Society is changing. It’s likely that in the future we will have to make do with less and learn to live, and consume, more sustainably. And it isn’t just our lifestyles that will have to change. Our values and expectations will too.

It’s important that we start to rethink the way in which we structure ourselves as a society, to find a different, more satisfying and less wasteful, way forward. We have to face some hard facts and ask some big, difficult questions.

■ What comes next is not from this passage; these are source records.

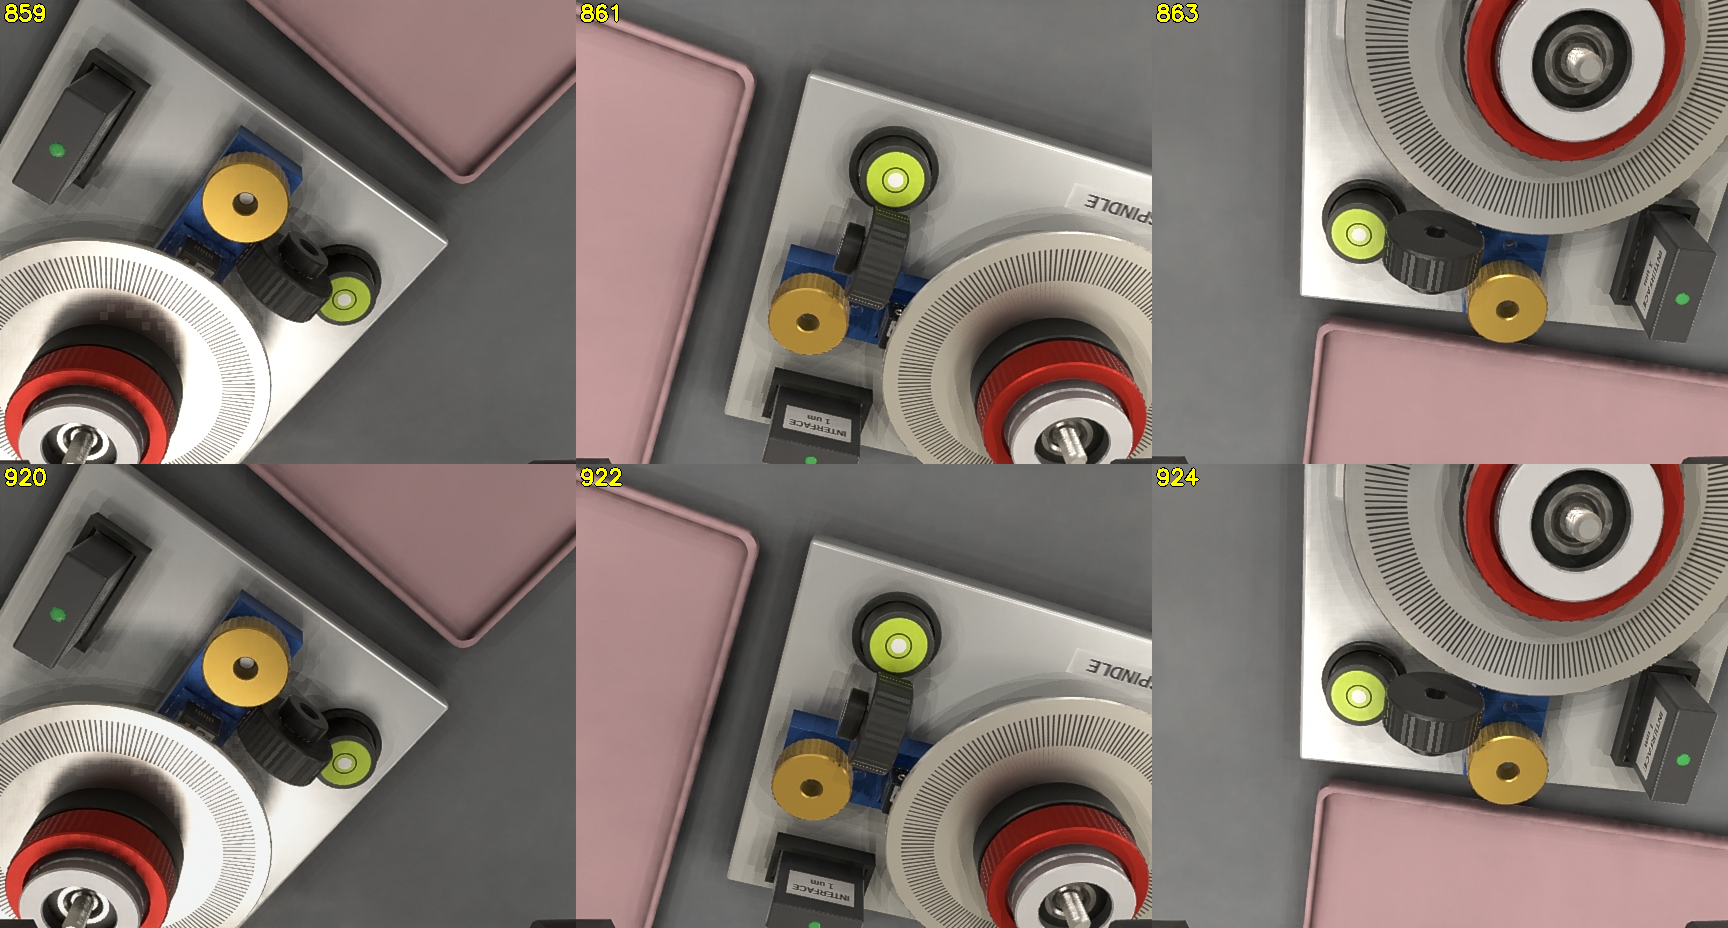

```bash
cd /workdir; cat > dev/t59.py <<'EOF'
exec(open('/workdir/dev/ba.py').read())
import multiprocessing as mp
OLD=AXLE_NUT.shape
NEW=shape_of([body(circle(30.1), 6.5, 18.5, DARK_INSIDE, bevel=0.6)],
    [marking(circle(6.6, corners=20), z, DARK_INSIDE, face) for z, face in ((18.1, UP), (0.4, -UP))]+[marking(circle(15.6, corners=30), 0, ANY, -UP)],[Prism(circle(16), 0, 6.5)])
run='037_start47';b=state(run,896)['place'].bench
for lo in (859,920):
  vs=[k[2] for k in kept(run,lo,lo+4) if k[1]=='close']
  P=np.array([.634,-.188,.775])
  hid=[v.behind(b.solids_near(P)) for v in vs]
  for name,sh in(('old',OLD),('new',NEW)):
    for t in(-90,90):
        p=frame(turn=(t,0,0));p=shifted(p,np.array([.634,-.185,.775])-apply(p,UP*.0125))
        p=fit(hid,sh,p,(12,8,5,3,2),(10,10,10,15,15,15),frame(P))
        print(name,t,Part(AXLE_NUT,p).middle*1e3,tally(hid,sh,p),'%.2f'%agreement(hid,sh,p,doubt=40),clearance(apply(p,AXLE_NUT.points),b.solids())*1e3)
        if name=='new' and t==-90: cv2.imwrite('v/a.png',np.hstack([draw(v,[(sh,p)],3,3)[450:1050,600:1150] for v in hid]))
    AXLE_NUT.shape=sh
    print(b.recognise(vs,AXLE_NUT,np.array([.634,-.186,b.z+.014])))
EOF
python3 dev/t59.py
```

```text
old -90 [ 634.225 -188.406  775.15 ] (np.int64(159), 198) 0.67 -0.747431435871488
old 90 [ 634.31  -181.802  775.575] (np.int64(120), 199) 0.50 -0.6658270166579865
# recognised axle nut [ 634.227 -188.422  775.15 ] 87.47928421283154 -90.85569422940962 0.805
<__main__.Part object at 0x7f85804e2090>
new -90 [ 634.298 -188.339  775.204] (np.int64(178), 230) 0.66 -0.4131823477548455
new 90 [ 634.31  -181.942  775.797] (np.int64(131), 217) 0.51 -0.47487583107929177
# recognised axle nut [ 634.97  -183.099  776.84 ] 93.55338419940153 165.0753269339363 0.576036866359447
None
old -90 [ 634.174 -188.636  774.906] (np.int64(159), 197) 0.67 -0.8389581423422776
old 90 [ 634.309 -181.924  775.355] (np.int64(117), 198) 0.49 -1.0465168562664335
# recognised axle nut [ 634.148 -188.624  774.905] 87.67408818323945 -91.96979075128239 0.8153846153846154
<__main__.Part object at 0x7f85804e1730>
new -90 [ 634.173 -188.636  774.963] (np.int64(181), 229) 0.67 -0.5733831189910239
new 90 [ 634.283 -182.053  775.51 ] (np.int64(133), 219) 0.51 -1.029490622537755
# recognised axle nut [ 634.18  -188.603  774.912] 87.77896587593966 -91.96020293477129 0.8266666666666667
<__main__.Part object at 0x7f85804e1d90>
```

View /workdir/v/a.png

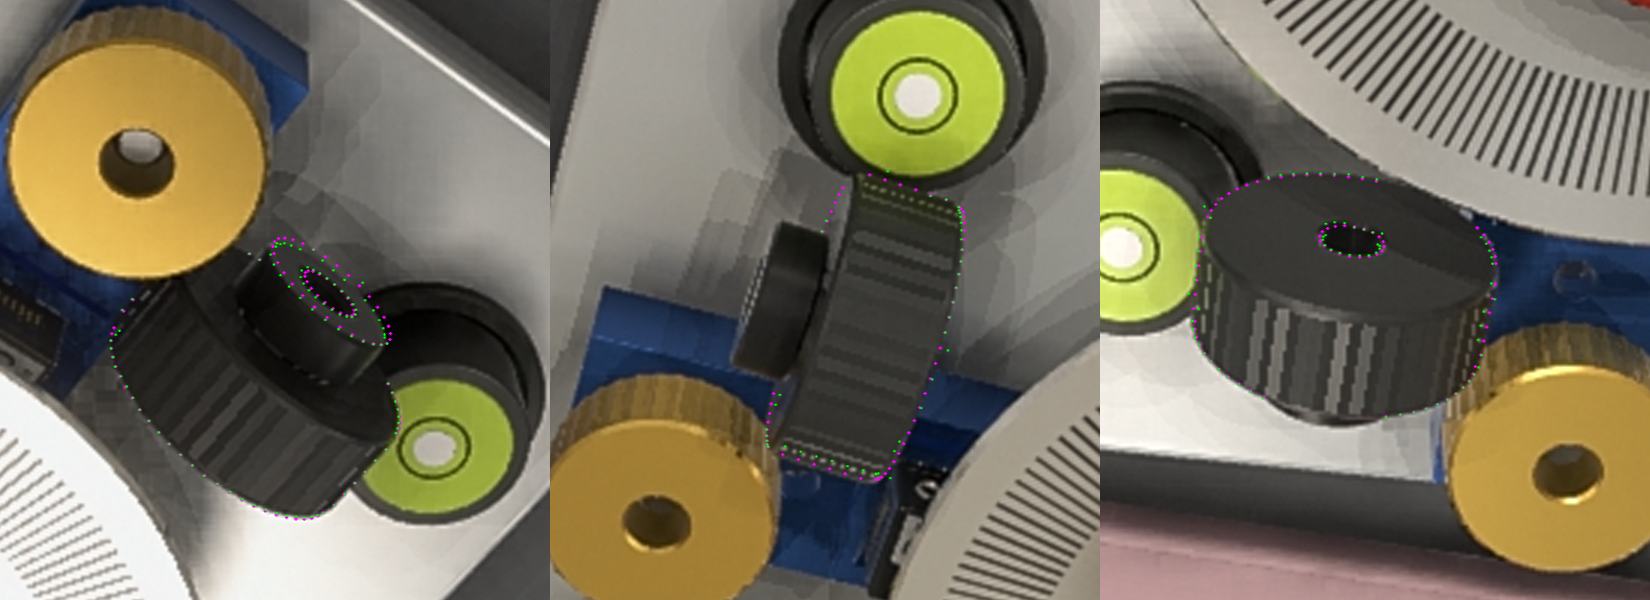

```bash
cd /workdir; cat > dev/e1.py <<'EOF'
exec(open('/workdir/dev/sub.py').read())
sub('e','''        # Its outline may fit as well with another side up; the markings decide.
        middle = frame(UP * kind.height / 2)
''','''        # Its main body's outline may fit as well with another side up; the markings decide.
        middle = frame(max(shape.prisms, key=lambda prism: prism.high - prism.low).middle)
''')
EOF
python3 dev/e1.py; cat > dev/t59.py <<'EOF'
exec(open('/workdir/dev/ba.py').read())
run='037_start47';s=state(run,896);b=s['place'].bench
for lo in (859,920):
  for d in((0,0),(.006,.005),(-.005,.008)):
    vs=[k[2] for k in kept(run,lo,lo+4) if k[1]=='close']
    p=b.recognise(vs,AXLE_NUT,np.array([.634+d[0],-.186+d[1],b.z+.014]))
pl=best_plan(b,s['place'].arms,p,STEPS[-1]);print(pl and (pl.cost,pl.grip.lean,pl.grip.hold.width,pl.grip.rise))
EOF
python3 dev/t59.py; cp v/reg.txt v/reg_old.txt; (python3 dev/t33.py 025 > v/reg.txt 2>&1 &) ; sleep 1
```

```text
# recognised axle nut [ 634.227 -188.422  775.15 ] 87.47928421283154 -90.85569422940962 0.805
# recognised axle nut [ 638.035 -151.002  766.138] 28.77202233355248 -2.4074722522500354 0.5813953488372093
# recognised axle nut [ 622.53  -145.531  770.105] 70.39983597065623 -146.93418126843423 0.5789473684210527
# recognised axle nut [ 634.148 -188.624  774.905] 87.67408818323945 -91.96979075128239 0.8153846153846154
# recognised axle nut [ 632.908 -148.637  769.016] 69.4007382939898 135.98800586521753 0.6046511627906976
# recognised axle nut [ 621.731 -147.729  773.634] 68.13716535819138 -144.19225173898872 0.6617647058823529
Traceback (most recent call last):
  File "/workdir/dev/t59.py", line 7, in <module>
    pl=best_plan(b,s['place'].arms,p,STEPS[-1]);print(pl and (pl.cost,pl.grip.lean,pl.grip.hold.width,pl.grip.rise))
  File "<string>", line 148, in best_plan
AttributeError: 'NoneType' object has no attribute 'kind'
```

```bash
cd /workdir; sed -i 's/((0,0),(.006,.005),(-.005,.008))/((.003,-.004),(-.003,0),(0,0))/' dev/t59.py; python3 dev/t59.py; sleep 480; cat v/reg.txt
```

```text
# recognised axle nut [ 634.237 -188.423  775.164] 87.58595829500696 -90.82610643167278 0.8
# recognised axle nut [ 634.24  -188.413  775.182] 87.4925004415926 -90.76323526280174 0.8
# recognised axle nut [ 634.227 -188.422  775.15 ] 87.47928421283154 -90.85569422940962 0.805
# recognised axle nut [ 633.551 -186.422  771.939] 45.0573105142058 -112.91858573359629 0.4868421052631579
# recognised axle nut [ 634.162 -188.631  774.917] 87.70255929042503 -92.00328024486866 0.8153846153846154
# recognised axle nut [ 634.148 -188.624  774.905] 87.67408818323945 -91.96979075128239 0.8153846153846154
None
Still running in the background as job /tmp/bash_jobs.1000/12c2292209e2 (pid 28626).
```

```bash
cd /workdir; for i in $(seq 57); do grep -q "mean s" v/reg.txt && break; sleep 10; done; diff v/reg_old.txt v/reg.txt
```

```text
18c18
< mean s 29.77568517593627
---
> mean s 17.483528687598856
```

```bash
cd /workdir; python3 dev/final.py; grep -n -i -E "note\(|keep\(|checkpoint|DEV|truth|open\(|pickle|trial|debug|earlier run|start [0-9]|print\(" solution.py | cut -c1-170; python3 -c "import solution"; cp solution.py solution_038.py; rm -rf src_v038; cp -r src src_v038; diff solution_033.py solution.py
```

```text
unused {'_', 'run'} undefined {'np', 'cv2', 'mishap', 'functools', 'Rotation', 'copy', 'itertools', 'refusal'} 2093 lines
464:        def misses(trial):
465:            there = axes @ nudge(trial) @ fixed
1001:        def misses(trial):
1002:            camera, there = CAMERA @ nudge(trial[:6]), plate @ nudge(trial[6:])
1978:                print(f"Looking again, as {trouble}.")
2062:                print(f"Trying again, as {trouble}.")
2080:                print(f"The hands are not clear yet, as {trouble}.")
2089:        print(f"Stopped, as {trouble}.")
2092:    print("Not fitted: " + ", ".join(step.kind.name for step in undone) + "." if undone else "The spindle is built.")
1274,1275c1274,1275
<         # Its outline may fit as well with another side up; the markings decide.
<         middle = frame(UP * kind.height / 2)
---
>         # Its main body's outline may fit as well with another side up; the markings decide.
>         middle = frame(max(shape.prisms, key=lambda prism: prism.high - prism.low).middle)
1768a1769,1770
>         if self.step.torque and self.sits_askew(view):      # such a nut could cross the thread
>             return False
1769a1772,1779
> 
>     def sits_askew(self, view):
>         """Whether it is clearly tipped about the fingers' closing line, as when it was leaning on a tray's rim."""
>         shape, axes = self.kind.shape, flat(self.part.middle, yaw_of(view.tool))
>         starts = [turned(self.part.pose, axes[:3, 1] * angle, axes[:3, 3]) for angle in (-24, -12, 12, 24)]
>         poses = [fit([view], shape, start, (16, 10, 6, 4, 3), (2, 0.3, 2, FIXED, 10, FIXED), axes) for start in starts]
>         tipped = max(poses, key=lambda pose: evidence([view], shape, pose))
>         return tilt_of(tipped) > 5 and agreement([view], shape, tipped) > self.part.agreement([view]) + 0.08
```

This isn’t an easy thing to do, particularly at policymaking level. Politicians face a tough balancing act. Frankness can sometimes be mistaken for negativity, even passivity, in the face of change, and no politician wants to be accused of that, particularly in an election year. There are also pressures from the corporate world that need to be confronted. And the recent record of British politicians here is mixed, to say the least.

Nevertheless, if we are not realistic about the changes taking place, and set out plainly the implications of those changes, it will be difficult to be as thorough and as radical as we need to be in reevaluating ourselves and our society. And nothing short of that is what is going to be required.

There are, however, some welcome signs that alternative ideas, different takes on the sort of society that we want to see emerge from recession, are beginning to filter into public life.

As Anna Coote notes in March’s Adults Learning, economists are increasingly turning their attention to how we can manage with little or no economic growth. Economic growth, she writes, has depended on ‘a volatile mix of depressed wages and escalating material consumption’. The years of ‘growth’ were characterised both by staggering levels of personal wealth and by unprecedented levels of personal debt and some of the highest levels of poverty and inequality in the western world. People borrowed to consume what they couldn’t afford until, one day, the ‘credit bubble’ burst.

With the ‘climate clock’ ticking the answer is not to ‘shop harder’, Coote says, but to ‘get off the consumer treadmill’ and reduce our carbon footprint. She argues that a shorter, 21-hour, working week would make more jobs available, close the gap between the richest and the poorest in society, give us more time to spend with friends and family, and more time to learn. Learning, she believes, will have a vital role to play in preparing us to live better, more fulfilling lives with less.

As Richard Wilkinson and Kate Pickett argue in their important book, The Spirit Level (just out in paperback and reviewed in Adults Learning), it is equality, not wealth, which makes societies happier, healthier and more cohesive. Richer societies do not enjoy better health, education or wellbeing unless there is a narrow gap between the economically successful and the economically disadvantaged.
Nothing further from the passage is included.